The singer shot him a look as if she was ready to unload some more inventive words, but Sarge’s eyes, or maybe his voice, made her keep her lips pinned shut.
“Apologize to him for that language,” Sarge said.
The woman’s lips peeled back against her teeth as if she wanted to bite Sarge. To Phoenix, she looked like that vampire lady in Def by Temptation, the sexy horror movie she and her cousin had watched on cable at Gloria’s house after her parents went to bed. But the woman said, very softly, “Lo siento, lo siento, let’s just get finished already. Dios mio.”
Something she said must have been I’m sorry in Spanish, because Sarge’s eyes left her and he went back to yanking cords. Phoenix saw Mom give him a frown. Mom had told Sarge that if he ever talked to her the way he talked to the artists, she would kick him to the curb. But Sarge saved that tone for grown people who thought they were children and didn’t know how to act. He didn’t even talk to Phoenix like that, except when he told her to bring him his belt.
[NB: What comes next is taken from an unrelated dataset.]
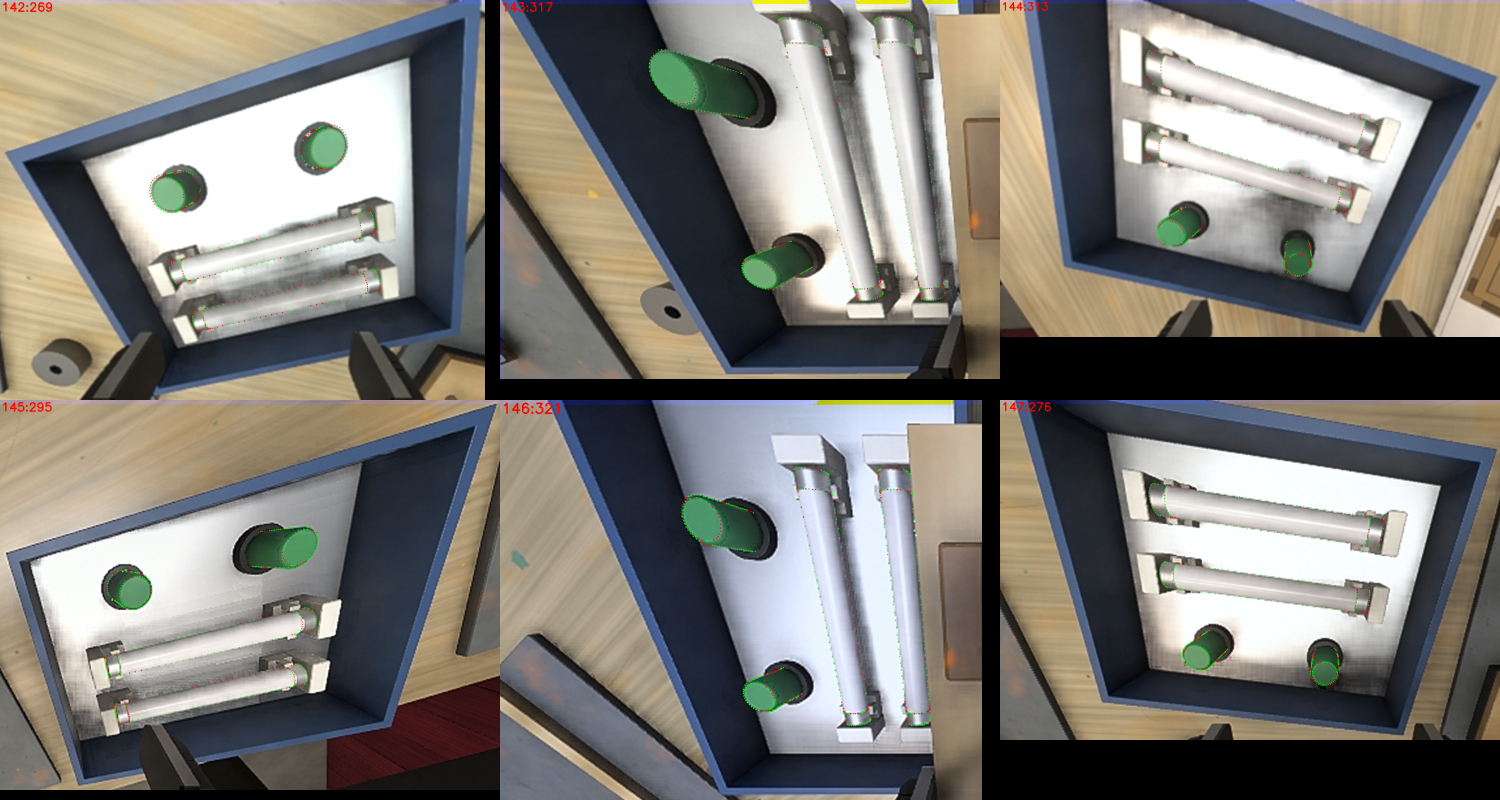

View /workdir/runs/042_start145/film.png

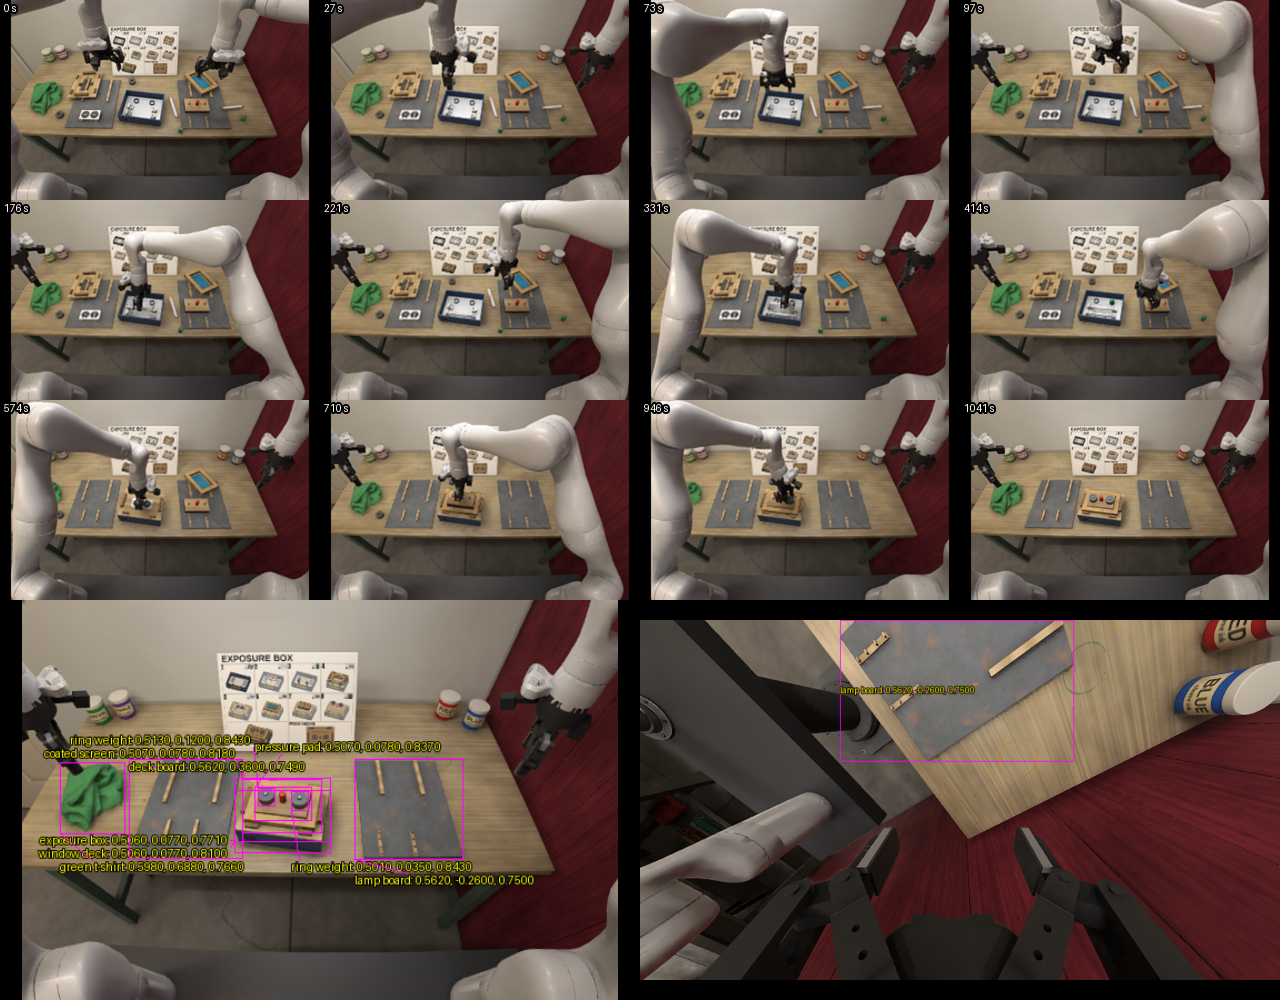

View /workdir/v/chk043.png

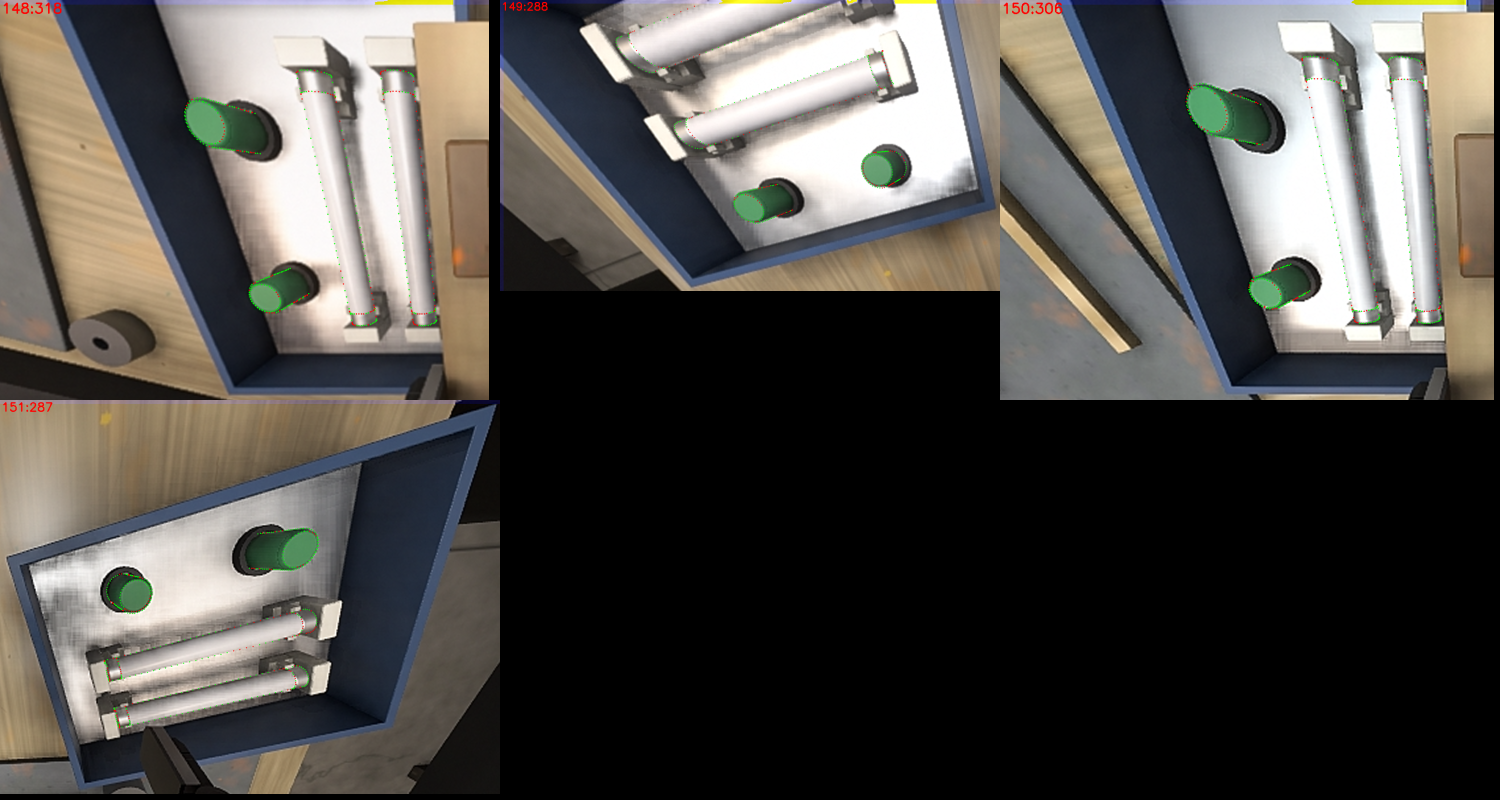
Phoenix climbed onstage to give her mother a shameless hug. She only hugged Mom before she was about to beg her for something. Mom’s bosom smelled like perspiration and Ombre Rose, her favorite perfume. She was wearing her loose purple batik pants and matching top with the mirrored, sparkly collar, like an Indian princess. Mom only wore clothes that draped over her body, hiding it. Mom was never through with her stories of the starvation and broken bodies from her days with a ballet company in Boston, but as long as Phoenix had known her, her mother had weighed more than two hundred pounds.